There’s this blonde out for a walk.
She comes to a river and sees another blonde on the opposite bank.
“Hey” she shouts, “how can I get to the other side?”
The second blonde looks up the river then down the river then shouts back,
“You are already on the other side.”
Two blondes are working at a warehouse.
One blonde, tired of working, says to the other: “Watch this, I’m going to act crazy so that the boss will send me home.”
She climbs up the racking and hangs from the rafters yelling “I’M A LIGHTBULB, I’M A LIGHTBULB, I’M A LIGHTBULB!!”
“What are you doing?! Get down from there and GO HOME!” shouts the boss.
The second blonde picks up her toolbag and heads towards the door. “Where in the HELL do you think you’re going??” the boss exclaims.

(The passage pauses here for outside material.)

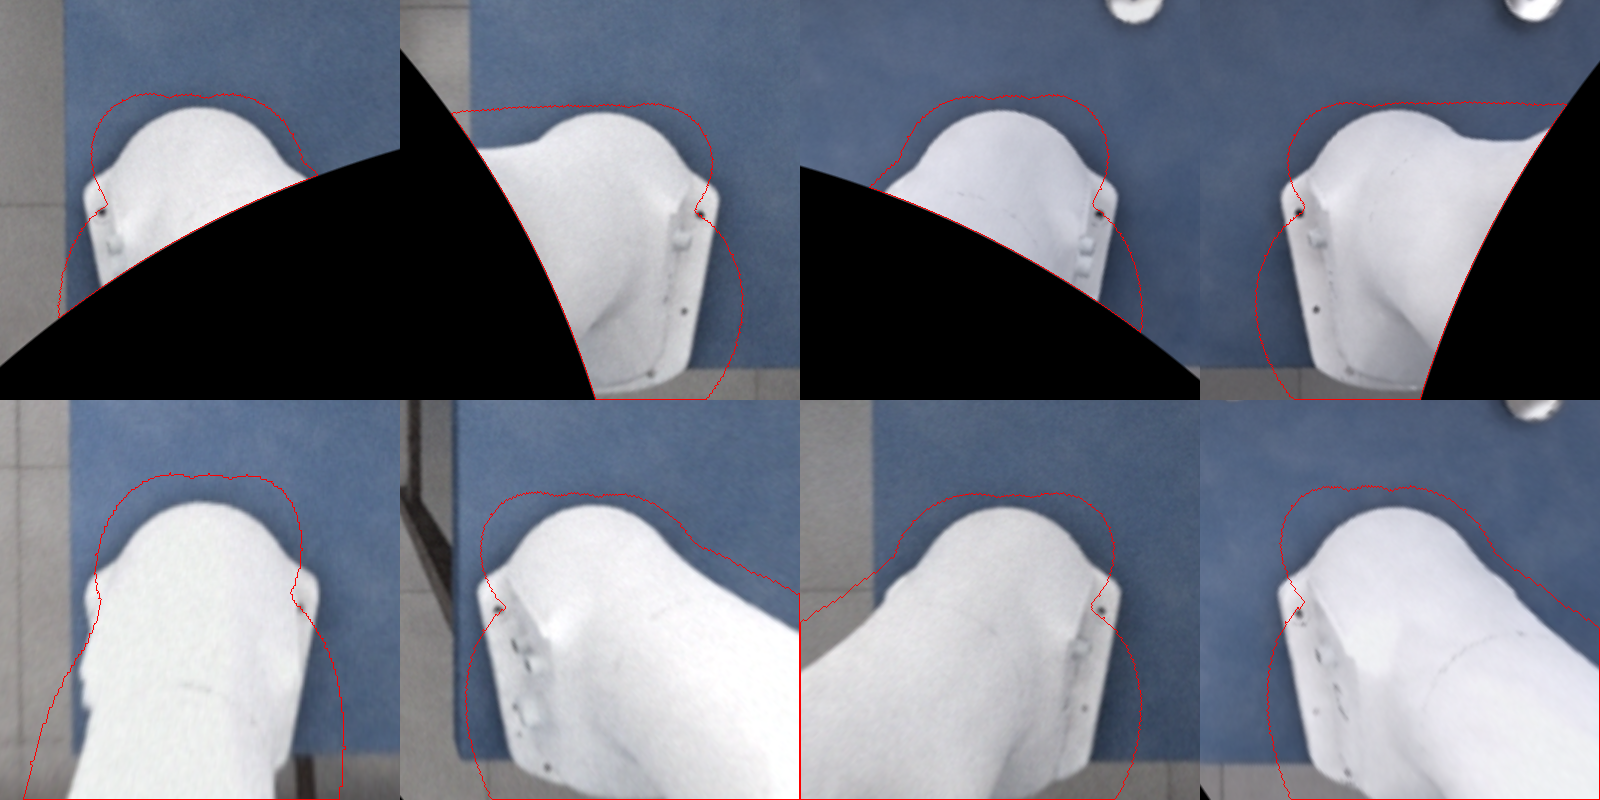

“Well, I can’t work in the dark!”
A man was mowing grass in his front yard
when his attractive neighbour came out of her house and went straight to the mailbox.
She opened it, slammed it shut and stormed back into the house.
A little later, she came out of her house again, went to the mailbox, opened it, and slammed it shut again. Angrily, she went back in.
As the man was getting ready to edge the lawn, she came out again, marched to the mailbox, opened it and then slammed it harder than ever.
Puzzled by her actions, the man asked her, “Is something wrong?”
To which she replied, “My stupid computer keeps saying you’ve got mail!”
A dog walks into a pub, and takes a seat.
He says to the barman, “Can I have a pint of lager and a packet of crisps please”.
The barman says, “Wow, that’s amazing! You should join the circus!”
The dog replies, “Why? Do they need electricians?”
Two blondes finds a mirror on the sidewalk.
The first blonde picks it up, looks into it, and says, “Hey, I know this person! I’ve seen her somewhere before.”
The second blonde takes the mirror, looks into it, and says, “Duh! Of course you have that’s me!”